Diessbach bei Büren is a municipality in the Seeland administrative district in the canton of Bern in Switzerland.

Diessbach has a reformed church, and is the center of the parish which includes the municipalities Busswil bei Büren, Büetigen and Dotzigen as well.

History[edit]

Church in Diessbach

The earliest traces of human settlement come from the mesolithic and neolithic eras. Scattered Bronze Age items and a La Tene era grave have also been found. During the Roman era there was an estate at Schwerzi-Maueracker and small settlements at Moosacker and Schaliberg.

The town first appeared in historical sources in 1244, under the name Diespah.[3] At that time, the settlement consisted of a few farms and the church, which can be traced back to the seventh century and was also described in 1244.

As part of the Strassberg holdings, Diessbach became part of Bern in 1393 along with Büren an der Aare, which became the administrative district in 1803.

The current village church was built in 1858-59. However, this building had five predecessor buildings stretching back to the 7th or 8th century. It was first mentioned as St. John's Church in 1244.[3]

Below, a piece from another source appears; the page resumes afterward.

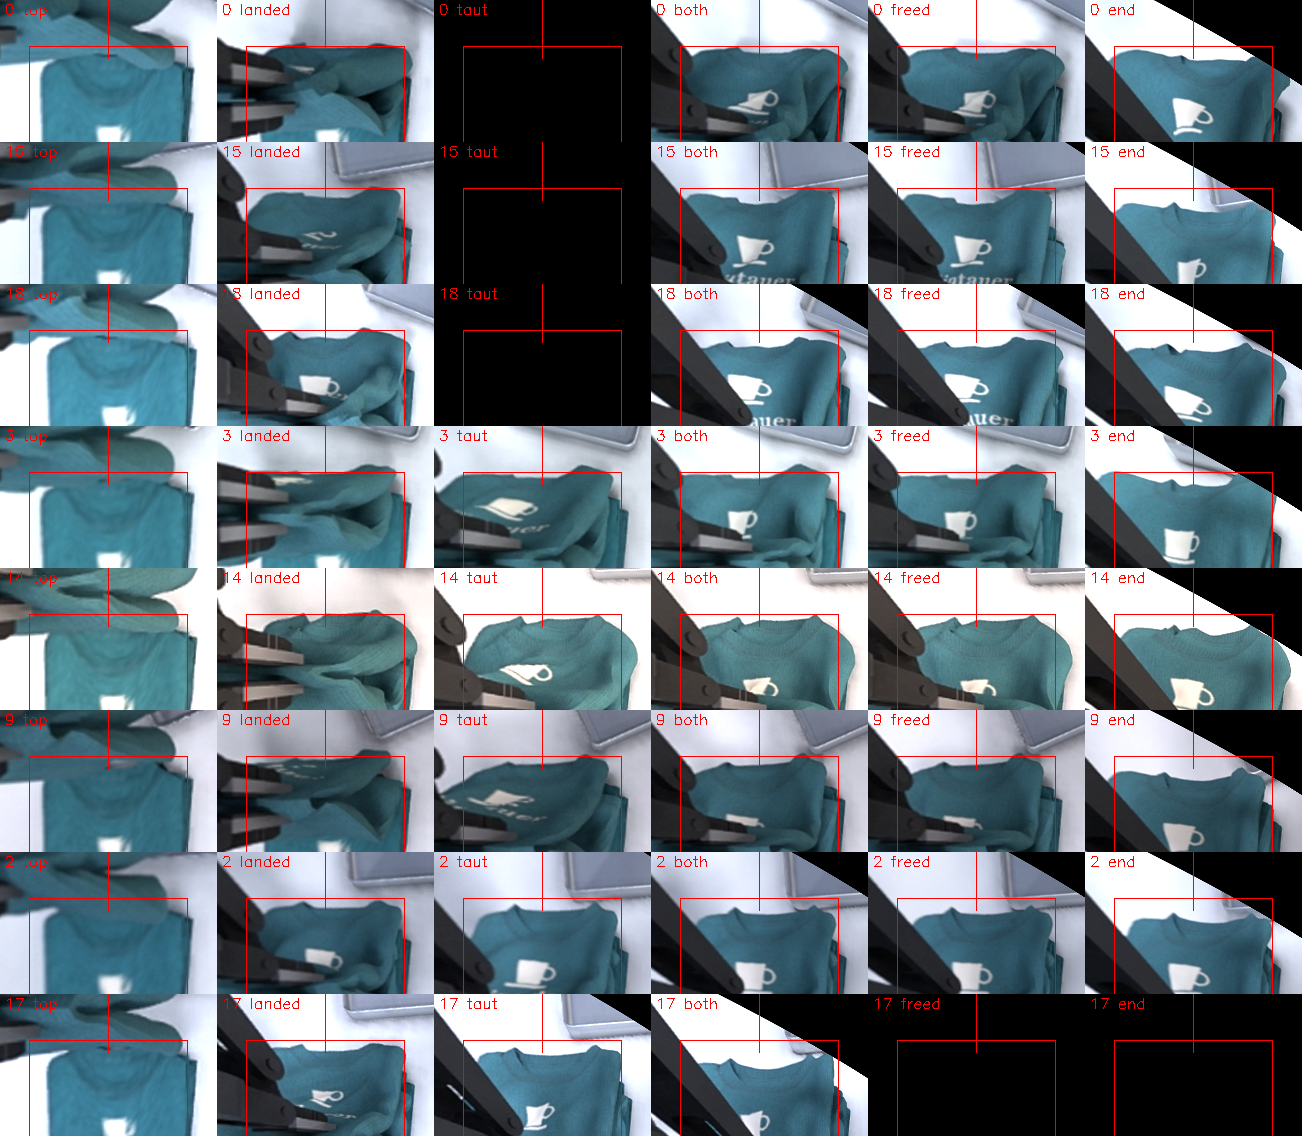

Beginning in the early 19th century, the farmers in Diessbach switched to raising dairy cows. By 1830 there were two large dairies in the municipality. There are a few small factories which produce watch parts and wood or metal buildings. Even though there is no rail station in the municipality, many workers commute to Lyss for their jobs. The municipality has its own primary school.[3]

Geography[edit]

Diessbach bei Büren has an area of 6.31 km2 (2.44 sq mi).[1] Of this area, 3.76 km2 (1.45 sq mi) or 59.6% is used for agricultural purposes, while 2.03 km2 (0.78 sq mi) or 32.2% is forested. Of the rest of the land, 0.49 km2 (0.19 sq mi) or 7.8% is settled (buildings or roads).[4]

Of the built up area, housing and buildings made up 4.0% and transportation infrastructure made up 2.7%. Out of the forested land, all of the forested land area is covered with heavy forests. Of the agricultural land, 51.0% is used for growing crops and 6.0% is pastures, while 2.5% is used for orchards or vine crops.[4]

The municipality is located on the northern edge of the Oberwald forest. It consists of the village of Diessbach bei Büren and the neighborhoods of Angel, Eichi and Hübeli.

On 31 December 2009 Amtsbezirk Büren, the municipality's former district, was dissolved. On the following day, 1 January 2010, it joined the newly created Verwaltungskreis Seeland.[5]

Coat of arms[edit]

The blazon of the municipal coat of arms is Gules a Triple Bend wavy fimbriated Sable. The wavy stripes represent a stream (German: bach), making this an example of canting arms.[6]

Demographics[edit]

Diessbach bei Büren has a population (as of December 2015) of 996.[7] As of 2010, 6.8% of the population are resident foreign nationals.[8] Over the last 10 years (2000-2010) the population has changed at a rate of 6.2%. Migration accounted for 5.6%, while births and deaths accounted for -0.5%.[9]

Most of the population (as of 2000) speaks German (839 or 97.3%) as their first language, French is the second most common (9 or 1.0%) and Albanian is the third (5 or 0.6%). There are 3 people who speak Italian.[10]

As of 2008, the population was 50.4% male and 49.6% female. The population was made up of 420 Swiss men (47.1% of the population) and 29 (3.3%) non-Swiss men. There were 410 Swiss women (46.0%) and 3 (0.3%) non-Swiss women.[8] Of the population in the municipality, 279 or about 32.4% were born in Diessbach bei Büren and lived there in 2000. There were 370 or 42.9% who were born in the same canton, while 139 or 16.1% were born somewhere else in Switzerland, and 46 or 5.3% were born outside of Switzerland.[10]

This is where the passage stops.